Don't Copy Your Parents' Marital Woes

If you grew up in an unhappy home, it's natural to think that your parents' problems will affect your future love life. But psychologist and The Early Show contributor Robin Goodman says it's time to stop worrying!

She shares advice, so you parents' troubles don't get passed down to you.

Goodman says you are "at risk" of not having a great marriage or relationship if your parents did not have a great marriage. "Your parents are role models for everything. How they interacted, as well as how they problem-solve. So you may have watched and noticed how they got along. Think about it. If they were hugging and kissing affectionate, if they talked about problems, then you think that's what I should do in a relationship. And the opposite is if they didn't, then you also might think relationships are fraught with distress and misery," she explains.

"Even if you grew up knowing this didn't feel right in the home you're just going to copy it because it just seems normal? Is that the pattern?" Julie Chen asks Goodman.

"Possibly. Of course, there's no guarantee. There's plenty of people that say 'I'm going to be different. I know the kind of relationship that I should have.' But what can happen is it can affect how you feel about yourself and what you expect in a relationship. So you may kind of go into relationships thinking that you can't trust people or if you were a child that was dragged into the middle of relationships, then you might feel like you want to step away from certain situations. Or you may think people are going to be disloyal or maybe cheat if that was something that you witnessed," Goodman says.

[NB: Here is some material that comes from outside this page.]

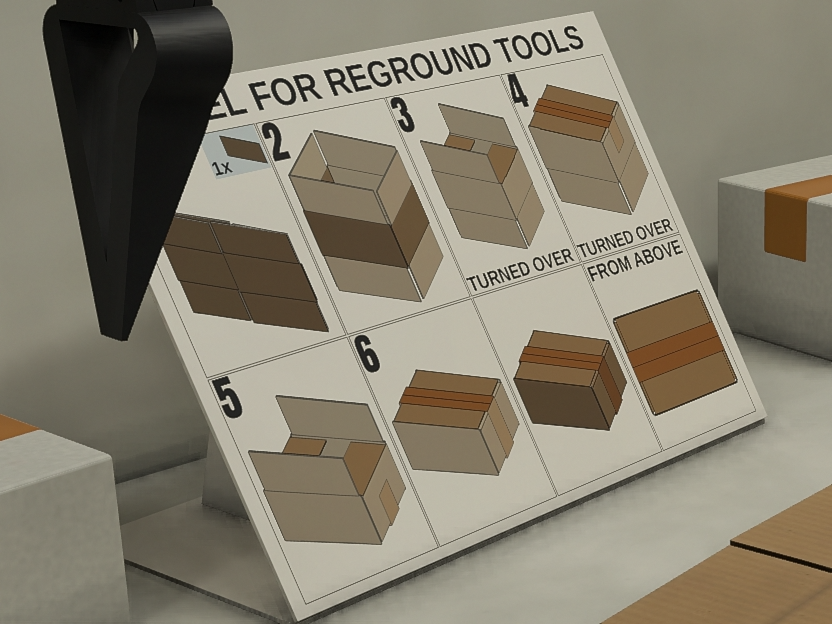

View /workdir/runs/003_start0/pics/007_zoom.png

Goodman's first tip for shaking your parents' problems is to spend time with many different people.

"You want to have a lot of different kind of experiences. Sometimes the trap is that you repeat something bad habits. Sometimes when you then date someone who is different you realize, 'Oh, my gosh, I can feel different.' Relationships can be different. But also have lots of friends, because you can see them and their positive relationships. And it also helps you feel better about yourself. You won't feel lonely or abandoned," she recommends.